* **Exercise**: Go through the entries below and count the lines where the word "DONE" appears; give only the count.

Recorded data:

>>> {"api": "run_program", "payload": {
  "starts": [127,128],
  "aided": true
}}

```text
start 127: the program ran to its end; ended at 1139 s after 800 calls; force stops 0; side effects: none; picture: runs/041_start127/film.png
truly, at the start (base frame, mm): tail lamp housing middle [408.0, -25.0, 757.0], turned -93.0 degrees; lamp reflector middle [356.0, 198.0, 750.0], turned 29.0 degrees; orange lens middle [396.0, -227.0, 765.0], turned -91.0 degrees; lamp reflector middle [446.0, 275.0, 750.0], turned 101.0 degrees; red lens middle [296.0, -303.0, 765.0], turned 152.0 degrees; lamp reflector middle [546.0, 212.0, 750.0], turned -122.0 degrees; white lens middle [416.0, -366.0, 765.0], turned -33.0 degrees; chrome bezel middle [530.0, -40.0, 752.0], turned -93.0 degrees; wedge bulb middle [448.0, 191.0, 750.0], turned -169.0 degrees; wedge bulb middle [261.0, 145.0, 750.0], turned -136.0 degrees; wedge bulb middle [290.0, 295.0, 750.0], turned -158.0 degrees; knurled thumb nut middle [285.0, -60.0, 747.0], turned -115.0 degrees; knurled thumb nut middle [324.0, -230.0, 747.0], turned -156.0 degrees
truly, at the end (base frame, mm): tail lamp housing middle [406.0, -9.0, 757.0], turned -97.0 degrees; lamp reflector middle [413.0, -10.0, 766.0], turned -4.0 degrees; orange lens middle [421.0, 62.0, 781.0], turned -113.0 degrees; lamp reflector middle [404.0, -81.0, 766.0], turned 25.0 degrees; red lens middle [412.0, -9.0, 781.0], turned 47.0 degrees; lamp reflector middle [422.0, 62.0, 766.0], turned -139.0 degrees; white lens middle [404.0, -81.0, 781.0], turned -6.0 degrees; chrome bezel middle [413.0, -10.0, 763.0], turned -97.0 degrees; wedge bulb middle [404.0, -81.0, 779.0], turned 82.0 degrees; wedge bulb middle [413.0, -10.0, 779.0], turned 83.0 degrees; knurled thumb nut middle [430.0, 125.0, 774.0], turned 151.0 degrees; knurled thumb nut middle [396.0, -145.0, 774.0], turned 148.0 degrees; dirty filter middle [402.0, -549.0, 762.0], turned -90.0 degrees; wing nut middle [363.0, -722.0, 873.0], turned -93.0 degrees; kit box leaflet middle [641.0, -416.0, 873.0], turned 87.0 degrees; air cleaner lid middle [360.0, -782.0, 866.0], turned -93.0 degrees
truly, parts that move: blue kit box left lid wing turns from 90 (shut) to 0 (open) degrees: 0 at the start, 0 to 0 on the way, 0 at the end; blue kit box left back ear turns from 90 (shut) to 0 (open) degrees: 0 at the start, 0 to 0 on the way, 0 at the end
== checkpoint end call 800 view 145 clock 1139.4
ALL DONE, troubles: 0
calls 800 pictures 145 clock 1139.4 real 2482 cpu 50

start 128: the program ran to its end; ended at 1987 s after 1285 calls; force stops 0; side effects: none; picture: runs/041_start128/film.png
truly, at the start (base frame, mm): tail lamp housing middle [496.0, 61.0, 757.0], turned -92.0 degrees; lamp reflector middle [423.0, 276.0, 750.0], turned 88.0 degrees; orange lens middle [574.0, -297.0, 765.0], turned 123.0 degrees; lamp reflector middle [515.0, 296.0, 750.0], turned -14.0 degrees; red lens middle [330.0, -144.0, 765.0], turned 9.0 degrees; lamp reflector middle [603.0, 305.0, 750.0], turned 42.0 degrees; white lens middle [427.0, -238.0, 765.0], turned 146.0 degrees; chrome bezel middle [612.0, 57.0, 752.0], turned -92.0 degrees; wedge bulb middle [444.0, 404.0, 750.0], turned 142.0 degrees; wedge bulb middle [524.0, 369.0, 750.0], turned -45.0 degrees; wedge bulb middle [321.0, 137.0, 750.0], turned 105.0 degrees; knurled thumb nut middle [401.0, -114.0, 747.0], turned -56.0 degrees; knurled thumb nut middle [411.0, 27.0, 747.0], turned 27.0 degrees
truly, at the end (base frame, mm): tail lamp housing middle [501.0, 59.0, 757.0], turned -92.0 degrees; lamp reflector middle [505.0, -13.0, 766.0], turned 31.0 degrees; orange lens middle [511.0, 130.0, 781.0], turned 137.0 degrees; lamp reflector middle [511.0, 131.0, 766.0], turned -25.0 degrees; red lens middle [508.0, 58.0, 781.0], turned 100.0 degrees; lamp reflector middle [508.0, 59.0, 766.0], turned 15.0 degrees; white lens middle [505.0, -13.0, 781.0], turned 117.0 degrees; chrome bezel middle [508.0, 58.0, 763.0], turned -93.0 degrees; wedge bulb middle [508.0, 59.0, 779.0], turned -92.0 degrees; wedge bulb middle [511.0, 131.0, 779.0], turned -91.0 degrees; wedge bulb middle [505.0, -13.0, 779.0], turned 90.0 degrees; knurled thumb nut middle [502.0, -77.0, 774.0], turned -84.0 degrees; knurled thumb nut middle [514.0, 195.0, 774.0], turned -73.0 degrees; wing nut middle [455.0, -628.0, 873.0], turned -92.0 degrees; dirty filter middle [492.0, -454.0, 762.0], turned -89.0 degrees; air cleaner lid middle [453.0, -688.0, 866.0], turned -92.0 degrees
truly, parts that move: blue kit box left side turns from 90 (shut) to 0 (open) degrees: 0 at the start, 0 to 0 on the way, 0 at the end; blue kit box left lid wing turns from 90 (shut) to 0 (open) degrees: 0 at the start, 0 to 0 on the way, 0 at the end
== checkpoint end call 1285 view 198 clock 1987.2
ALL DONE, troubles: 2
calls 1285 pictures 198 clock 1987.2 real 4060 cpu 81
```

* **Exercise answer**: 2